Lorsque l'étranger s'est préalablement soustrait à l'exécution d'une décision mentionnée à l'article L. 700-1, à l'exception de son 4°, l'assignation à résidence fait l'objet d'une motivation spéciale.
L'appréciation de l'opportunité d'accorder cette mesure, qui ne saurait non plus être automatique, suppose que les éléments de la procédure ne laissent pas apparaître un risque de non exécution de la mesure d'éloignement.
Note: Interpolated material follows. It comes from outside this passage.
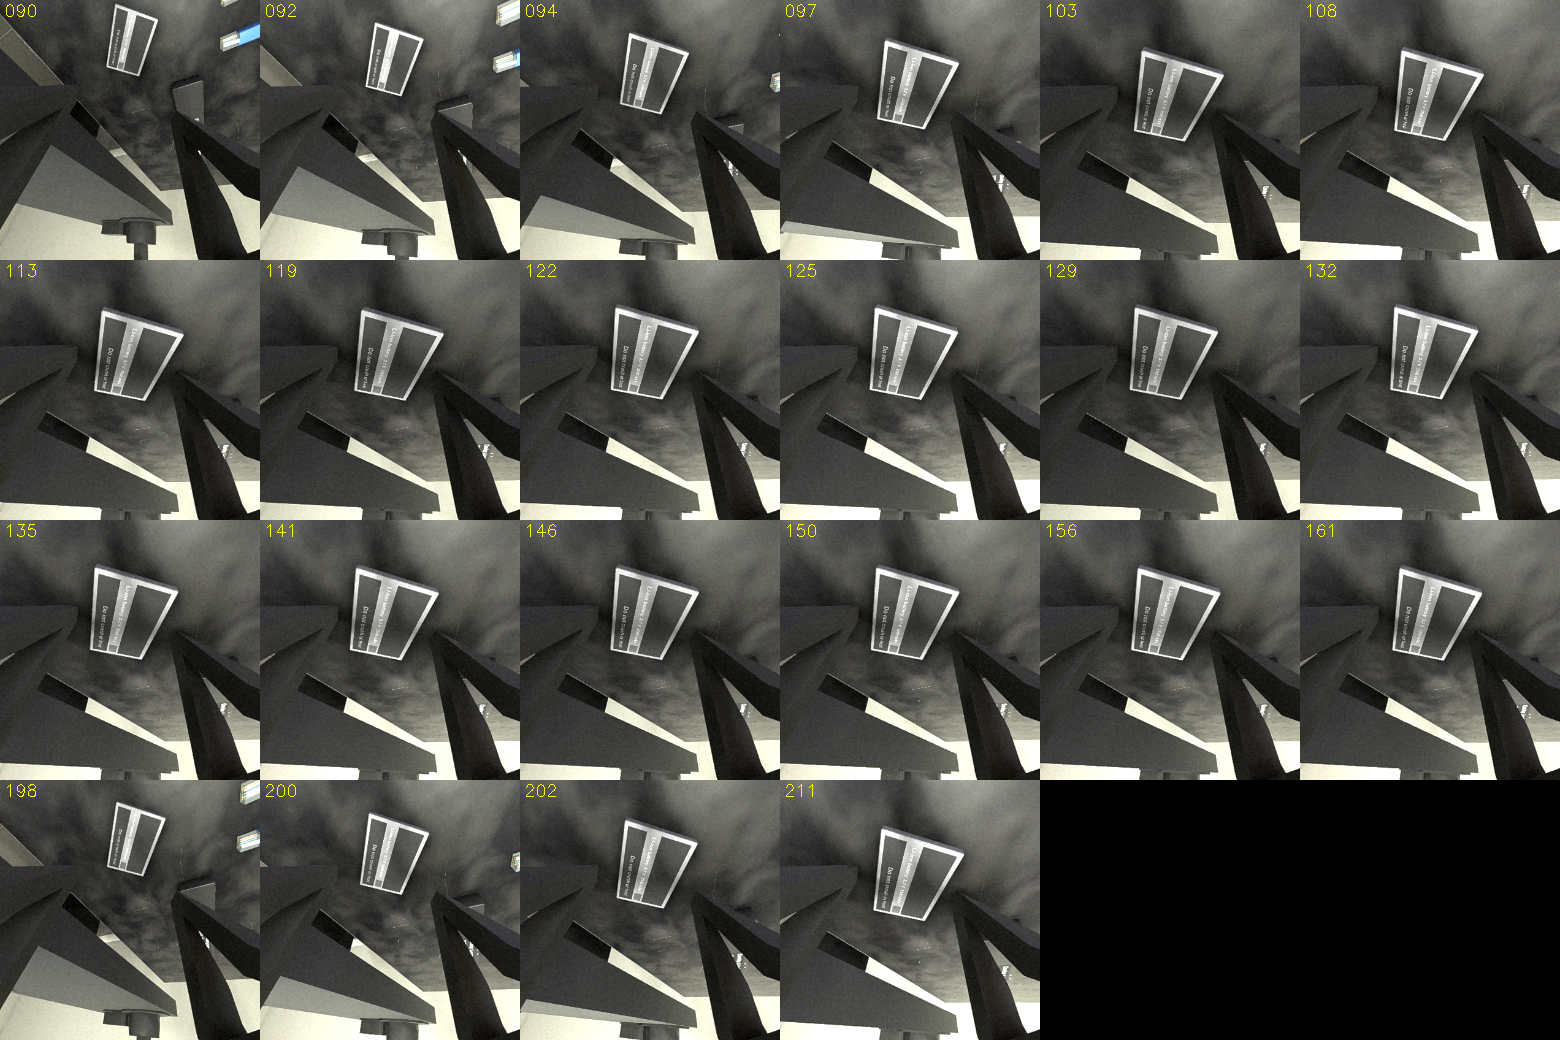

En l'espèce, M. [H] n'est pas titulaire d'un passeport en original et en cours de validité remis au directeur du centre de rétention administrative, la copie qu'il produit étant par ailleurs expirée depuis le 10 juillet 2018 ; il justifie d'un accord du maître des lieux donné par Mme [M], sa compagne, domiciliée à [Localité 3], pour l'exécution de sa peine sous la forme d'un placement sous surveillance électronique. Les éléments actualisés sur sa situation qui auraient été recueillis par le SPIP dans un rapport du 1er juin 2023 pour la mise en place de ce dispositif ne sont pas produits aux débats. Il a par ailleurs fait l'objet de trois précédentes mesures d'éloignement les 5 septembre 2018, 5 mars 2021 et 22 mars 2022.
Dans ces conditions, une assignation à résidence constituerait un risque sérieux de non exécution de la mesure d'éloignement et la demande sera rejetée.
Il convient en conséquence de confirmer l'ordonnance entreprise.
PAR CES MOTIFS
Statuant publiquement par décision contradictoire en dernier ressort, après débats en audience publique,
Confirmons l'ordonnance du juge des libertés et de la détention de MARSEILLE en date du 16 juin 2023.
Les parties sont avisées qu'elles peuvent se pourvoir en cassation contre cette ordonnance dans un délai de 2 mois à compter de cette notification, le pourvoi devant être formé par déclaration au greffe de la Cour de cassation, signé par un avocat au conseil d'Etat ou de la Cour de cassation.